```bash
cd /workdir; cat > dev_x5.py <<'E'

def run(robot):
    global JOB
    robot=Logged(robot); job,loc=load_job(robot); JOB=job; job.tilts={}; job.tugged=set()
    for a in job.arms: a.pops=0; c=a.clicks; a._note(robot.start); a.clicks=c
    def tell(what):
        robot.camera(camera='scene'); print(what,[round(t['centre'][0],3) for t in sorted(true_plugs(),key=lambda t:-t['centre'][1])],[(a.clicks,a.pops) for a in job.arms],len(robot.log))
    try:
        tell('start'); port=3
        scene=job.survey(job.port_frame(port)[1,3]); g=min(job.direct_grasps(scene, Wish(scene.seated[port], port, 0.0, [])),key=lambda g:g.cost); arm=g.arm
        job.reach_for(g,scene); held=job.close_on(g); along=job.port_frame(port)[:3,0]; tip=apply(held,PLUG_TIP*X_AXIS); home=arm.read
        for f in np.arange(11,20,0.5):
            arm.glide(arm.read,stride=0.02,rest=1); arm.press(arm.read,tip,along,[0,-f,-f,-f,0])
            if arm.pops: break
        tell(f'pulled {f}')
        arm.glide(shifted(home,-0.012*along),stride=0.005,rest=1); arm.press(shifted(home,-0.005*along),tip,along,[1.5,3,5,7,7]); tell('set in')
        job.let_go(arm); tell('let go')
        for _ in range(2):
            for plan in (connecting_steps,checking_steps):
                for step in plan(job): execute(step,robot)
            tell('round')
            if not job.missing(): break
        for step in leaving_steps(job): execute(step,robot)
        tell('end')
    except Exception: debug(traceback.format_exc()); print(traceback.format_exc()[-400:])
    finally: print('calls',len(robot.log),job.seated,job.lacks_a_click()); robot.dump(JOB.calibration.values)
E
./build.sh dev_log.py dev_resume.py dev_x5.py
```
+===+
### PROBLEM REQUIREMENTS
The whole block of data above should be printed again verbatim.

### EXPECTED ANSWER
```bash
cd /workdir; cat > dev_x5.py <<'E'

def run(robot):
    global JOB
    robot=Logged(robot); job,loc=load_job(robot); JOB=job; job.tilts={}; job.tugged=set()
    for a in job.arms: a.pops=0; c=a.clicks; a._note(robot.start); a.clicks=c
    def tell(what):
        robot.camera(camera='scene'); print(what,[round(t['centre'][0],3) for t in sorted(true_plugs(),key=lambda t:-t['centre'][1])],[(a.clicks,a.pops) for a in job.arms],len(robot.log))
    try:
        tell('start'); port=3
        scene=job.survey(job.port_frame(port)[1,3]); g=min(job.direct_grasps(scene, Wish(scene.seated[port], port, 0.0, [])),key=lambda g:g.cost); arm=g.arm
        job.reach_for(g,scene); held=job.close_on(g); along=job.port_frame(port)[:3,0]; tip=apply(held,PLUG_TIP*X_AXIS); home=arm.read
        for f in np.arange(11,20,0.5):
            arm.glide(arm.read,stride=0.02,rest=1); arm.press(arm.read,tip,along,[0,-f,-f,-f,0])
            if arm.pops: break
        tell(f'pulled {f}')
        arm.glide(shifted(home,-0.012*along),stride=0.005,rest=1); arm.press(shifted(home,-0.005*along),tip,along,[1.5,3,5,7,7]); tell('set in')
        job.let_go(arm); tell('let go')
        for _ in range(2):
            for plan in (connecting_steps,checking_steps):
                for step in plan(job): execute(step,robot)
            tell('round')
            if not job.missing(): break
        for step in leaving_steps(job): execute(step,robot)
        tell('end')
    except Exception: debug(traceback.format_exc()); print(traceback.format_exc()[-400:])
    finally: print('calls',len(robot.log),job.seated,job.lacks_a_click()); robot.dump(JOB.calibration.values)
E
./build.sh dev_log.py dev_resume.py dev_x5.py
```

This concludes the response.